Alberto Francini
PROJECT
The project deals with the addition to the existing university complex in piazza Brunelleschi. With this project we have the intent of experimenting design within an existing urban context.
PROJECT MISSION / TOPIC / PROGRAM
The theme is to imagine a green atmosphere in Piazza Brunelleschi, located in the historic center of Florence.
Students will be required to develop a sustainable urban project where the open space is an integral part of the design.
A green heart for the city, accessible only by foot, with services for the community and residents.
The building residences and the communal spaces should be directly connected to nature, ensuring natural lighting and accessibility from the surrounding public space.
A green oasis in a ‘built’ city, where green space is typically confined to the private courtyards of historic buildings.
The urban design will highlight the importance of greenery in terms of biodiversity and sustainability, while emphasizing the need to maintain permeable soil.
A vision of a green and sustainable city for the environment.
A new way of living closely connected to nature.
Anthony Guzman
Pietra Viva | Student Hotel
The project is rooted in the idea of crafting a "living stone" — a structure that merges solidity with vibrancy, permanence with flexibility, and privacy with interaction. Designed as a dynamic living environment for students, Pietra Viva embraces both the historical context of Florence and a contemporary architectural language.
Initially inspired by methods that articulate an extremely definite and specific formal strategy, additionally referring to the bulky yet highly intentional stacking orientation of the traditional Florentine housing, while also integrating a vertical garden system that takes the natural elements of the site and allows it to interact with the built form.
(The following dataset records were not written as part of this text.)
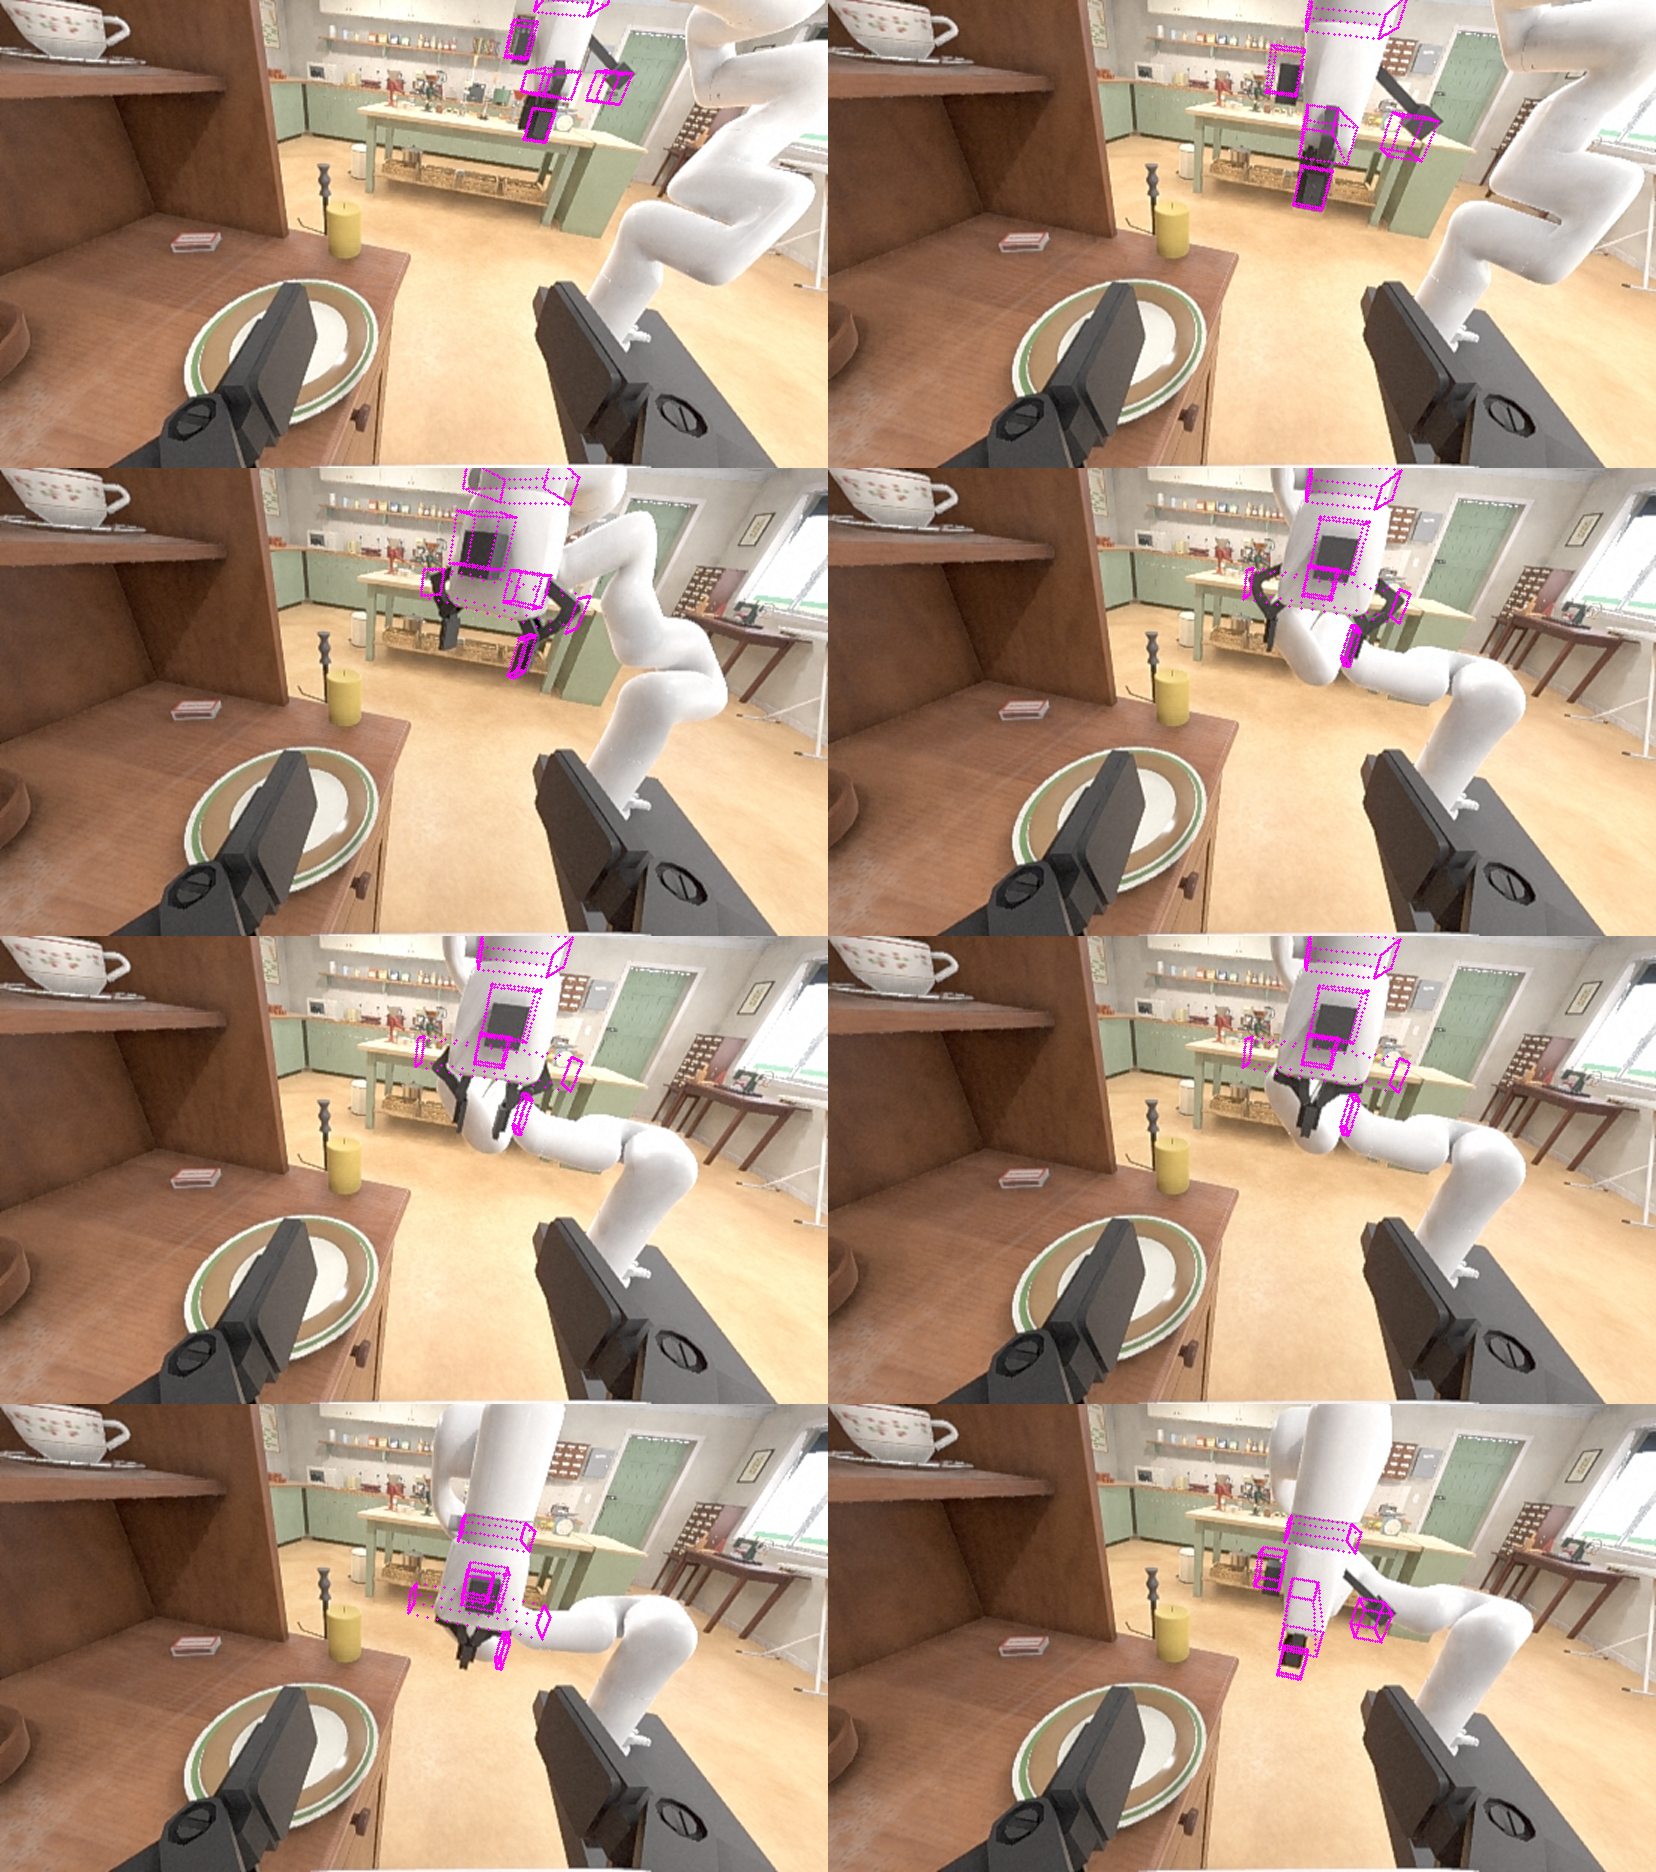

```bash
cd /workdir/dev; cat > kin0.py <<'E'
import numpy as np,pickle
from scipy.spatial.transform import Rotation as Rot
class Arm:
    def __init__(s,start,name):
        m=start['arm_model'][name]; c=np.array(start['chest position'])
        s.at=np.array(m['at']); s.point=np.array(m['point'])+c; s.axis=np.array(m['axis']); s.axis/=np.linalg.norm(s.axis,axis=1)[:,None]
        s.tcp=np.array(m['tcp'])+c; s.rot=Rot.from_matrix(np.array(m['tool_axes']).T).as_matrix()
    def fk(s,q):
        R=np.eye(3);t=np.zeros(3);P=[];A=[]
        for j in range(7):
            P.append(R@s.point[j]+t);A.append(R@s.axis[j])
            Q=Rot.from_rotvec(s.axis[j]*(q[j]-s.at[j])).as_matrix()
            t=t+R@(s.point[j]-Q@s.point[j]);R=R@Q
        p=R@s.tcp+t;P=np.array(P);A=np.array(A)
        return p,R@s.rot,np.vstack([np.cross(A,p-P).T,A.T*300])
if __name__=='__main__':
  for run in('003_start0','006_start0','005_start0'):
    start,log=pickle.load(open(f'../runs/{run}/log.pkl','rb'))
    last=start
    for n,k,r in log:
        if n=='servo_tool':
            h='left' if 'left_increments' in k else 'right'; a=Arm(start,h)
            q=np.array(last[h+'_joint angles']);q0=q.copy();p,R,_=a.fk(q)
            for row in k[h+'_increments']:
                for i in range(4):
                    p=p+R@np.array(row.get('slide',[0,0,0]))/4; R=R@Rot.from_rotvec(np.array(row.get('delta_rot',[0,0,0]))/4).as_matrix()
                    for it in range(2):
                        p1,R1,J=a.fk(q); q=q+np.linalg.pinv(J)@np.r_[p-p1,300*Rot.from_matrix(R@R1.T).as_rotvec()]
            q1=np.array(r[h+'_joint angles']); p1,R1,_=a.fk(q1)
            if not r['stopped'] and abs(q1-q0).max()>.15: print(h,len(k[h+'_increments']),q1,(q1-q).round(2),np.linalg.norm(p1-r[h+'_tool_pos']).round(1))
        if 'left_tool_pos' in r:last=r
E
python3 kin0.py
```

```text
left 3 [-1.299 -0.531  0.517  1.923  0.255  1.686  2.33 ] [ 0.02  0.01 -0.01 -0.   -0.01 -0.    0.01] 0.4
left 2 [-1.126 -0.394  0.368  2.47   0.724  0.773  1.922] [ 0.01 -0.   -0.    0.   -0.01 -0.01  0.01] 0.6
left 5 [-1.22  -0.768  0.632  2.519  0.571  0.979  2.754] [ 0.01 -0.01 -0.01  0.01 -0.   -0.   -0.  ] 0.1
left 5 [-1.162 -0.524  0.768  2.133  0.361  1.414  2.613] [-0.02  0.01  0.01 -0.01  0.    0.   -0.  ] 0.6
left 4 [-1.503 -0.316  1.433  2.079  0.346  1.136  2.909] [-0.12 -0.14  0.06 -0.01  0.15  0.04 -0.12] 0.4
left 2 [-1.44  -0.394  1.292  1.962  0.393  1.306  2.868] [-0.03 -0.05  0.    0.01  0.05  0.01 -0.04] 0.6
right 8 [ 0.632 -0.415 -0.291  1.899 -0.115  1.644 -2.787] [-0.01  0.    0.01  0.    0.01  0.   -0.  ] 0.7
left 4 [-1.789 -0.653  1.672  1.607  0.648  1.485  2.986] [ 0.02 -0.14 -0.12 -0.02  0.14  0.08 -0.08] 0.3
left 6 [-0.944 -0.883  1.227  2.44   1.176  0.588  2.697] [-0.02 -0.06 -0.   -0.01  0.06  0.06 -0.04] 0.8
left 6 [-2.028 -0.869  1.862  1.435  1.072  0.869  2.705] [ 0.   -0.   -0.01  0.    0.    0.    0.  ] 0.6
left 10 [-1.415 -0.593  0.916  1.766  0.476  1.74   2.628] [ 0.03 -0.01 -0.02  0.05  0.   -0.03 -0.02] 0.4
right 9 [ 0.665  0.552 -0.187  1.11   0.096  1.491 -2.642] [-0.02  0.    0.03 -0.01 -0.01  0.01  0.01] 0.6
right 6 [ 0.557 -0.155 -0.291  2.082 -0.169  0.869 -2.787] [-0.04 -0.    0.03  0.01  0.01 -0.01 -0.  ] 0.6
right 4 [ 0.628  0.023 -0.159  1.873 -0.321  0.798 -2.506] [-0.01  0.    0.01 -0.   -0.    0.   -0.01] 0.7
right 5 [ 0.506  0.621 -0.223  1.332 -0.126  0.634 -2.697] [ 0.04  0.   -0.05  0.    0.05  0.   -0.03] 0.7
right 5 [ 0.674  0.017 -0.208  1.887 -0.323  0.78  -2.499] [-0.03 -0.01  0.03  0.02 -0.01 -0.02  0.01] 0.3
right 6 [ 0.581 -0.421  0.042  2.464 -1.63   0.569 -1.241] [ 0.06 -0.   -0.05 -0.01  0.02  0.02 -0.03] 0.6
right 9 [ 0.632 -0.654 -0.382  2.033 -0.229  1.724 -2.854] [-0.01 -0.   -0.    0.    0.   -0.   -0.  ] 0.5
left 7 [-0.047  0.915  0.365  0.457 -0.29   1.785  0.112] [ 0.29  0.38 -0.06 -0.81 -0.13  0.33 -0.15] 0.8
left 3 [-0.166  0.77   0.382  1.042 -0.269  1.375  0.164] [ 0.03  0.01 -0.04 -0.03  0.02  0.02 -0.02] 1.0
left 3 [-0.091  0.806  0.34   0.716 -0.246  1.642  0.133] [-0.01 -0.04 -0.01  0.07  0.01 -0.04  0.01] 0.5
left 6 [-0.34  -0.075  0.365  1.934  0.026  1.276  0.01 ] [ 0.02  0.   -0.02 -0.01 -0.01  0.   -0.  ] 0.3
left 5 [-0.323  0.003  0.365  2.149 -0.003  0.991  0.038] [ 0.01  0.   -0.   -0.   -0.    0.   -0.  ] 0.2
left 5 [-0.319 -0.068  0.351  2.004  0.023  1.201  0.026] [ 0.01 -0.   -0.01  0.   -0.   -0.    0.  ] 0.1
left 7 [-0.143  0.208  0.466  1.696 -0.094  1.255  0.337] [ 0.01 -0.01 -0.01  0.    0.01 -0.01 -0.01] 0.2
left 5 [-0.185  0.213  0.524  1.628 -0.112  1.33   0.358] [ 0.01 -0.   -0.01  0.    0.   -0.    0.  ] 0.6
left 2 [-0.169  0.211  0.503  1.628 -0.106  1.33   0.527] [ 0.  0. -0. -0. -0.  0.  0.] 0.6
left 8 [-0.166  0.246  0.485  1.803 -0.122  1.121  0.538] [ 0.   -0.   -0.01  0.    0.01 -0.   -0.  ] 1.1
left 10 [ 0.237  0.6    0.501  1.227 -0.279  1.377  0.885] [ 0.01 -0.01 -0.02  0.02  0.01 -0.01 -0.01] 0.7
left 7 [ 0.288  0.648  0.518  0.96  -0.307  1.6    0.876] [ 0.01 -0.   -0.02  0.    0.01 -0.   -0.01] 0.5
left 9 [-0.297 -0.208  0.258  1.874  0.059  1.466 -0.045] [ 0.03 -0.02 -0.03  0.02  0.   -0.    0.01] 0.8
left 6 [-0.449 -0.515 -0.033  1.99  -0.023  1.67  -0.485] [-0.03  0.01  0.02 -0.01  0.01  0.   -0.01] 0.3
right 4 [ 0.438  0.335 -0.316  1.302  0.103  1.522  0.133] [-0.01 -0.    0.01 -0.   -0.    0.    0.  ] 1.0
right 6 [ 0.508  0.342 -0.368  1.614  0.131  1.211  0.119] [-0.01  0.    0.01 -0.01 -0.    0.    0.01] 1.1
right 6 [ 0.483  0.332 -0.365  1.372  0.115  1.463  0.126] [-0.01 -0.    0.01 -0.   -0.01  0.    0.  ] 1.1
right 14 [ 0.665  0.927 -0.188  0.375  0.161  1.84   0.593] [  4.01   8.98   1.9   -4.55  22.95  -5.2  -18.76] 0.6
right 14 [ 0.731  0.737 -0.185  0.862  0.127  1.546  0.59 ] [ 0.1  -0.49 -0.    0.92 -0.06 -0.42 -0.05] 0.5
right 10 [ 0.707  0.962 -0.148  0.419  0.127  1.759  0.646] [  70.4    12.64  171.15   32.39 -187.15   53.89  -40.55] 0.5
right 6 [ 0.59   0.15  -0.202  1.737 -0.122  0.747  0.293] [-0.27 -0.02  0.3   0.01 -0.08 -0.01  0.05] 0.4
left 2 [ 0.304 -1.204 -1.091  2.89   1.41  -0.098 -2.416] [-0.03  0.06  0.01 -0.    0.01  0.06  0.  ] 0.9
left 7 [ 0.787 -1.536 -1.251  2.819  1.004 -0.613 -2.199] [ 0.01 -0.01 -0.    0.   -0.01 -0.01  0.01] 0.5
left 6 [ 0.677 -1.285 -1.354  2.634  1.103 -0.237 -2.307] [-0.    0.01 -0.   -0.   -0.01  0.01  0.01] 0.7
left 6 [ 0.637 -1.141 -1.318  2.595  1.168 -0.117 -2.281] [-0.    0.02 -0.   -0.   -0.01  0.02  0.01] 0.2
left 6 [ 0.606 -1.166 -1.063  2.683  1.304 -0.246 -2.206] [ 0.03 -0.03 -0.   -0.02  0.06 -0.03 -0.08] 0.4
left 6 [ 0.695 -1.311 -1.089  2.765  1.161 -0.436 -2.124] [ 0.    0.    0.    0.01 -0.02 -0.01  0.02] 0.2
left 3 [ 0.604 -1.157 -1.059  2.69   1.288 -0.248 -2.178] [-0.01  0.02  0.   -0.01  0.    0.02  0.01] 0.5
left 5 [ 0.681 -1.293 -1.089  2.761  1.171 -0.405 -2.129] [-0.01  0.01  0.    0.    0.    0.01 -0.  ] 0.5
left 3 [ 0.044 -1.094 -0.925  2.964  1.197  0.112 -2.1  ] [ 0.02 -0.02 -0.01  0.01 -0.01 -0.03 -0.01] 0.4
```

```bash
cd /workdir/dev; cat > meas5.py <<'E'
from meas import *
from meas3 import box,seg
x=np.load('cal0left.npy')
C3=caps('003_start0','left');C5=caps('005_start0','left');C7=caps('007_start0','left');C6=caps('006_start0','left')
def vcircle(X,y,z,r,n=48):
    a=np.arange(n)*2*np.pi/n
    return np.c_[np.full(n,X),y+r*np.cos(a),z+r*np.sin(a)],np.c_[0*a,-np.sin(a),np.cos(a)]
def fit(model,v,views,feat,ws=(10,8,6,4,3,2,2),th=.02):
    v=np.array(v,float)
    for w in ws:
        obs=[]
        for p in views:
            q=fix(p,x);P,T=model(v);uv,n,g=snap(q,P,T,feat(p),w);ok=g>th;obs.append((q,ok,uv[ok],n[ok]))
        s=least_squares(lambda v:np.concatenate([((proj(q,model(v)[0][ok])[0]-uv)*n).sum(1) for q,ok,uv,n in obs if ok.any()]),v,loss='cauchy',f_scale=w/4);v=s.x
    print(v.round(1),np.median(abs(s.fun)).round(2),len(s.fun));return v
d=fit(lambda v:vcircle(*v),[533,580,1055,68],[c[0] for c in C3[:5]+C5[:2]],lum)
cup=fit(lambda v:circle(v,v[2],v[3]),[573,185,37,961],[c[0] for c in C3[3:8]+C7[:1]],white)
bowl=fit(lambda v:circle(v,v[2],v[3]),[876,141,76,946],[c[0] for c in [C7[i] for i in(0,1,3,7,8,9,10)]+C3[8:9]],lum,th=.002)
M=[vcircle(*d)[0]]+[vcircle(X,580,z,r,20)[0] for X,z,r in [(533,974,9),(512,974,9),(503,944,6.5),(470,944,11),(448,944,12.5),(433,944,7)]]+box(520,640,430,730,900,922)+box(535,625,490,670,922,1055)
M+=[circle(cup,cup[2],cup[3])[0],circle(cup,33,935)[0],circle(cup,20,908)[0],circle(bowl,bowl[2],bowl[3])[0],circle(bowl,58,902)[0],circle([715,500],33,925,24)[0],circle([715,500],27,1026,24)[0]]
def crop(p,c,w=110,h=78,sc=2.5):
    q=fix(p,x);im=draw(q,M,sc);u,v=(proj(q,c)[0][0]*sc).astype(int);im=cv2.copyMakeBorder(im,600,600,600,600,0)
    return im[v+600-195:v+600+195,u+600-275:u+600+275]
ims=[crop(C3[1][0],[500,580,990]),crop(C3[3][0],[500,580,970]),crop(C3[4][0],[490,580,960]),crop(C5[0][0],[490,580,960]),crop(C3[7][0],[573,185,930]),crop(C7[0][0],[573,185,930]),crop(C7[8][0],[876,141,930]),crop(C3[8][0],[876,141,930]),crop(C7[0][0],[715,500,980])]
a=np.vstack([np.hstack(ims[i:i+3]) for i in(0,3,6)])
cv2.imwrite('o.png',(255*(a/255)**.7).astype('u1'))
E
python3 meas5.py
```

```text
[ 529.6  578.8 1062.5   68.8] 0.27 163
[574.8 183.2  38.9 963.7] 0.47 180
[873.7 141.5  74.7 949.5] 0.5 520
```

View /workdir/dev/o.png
Pietra Viva’s composition evolves through a series of formal transformations that respond directly to the site's urban fabric.
Exterior spaces are designed as an extension of the built form, blurring boundaries between architecture and landscape. Generous plantings, open lawns, and fruit-bearing trees enhance the daily lives of students, fostering a sense of ownership and stewardship of their environment. The material palette, dominated by textured concrete and living green walls, celebrates the contrast between permanence and growth.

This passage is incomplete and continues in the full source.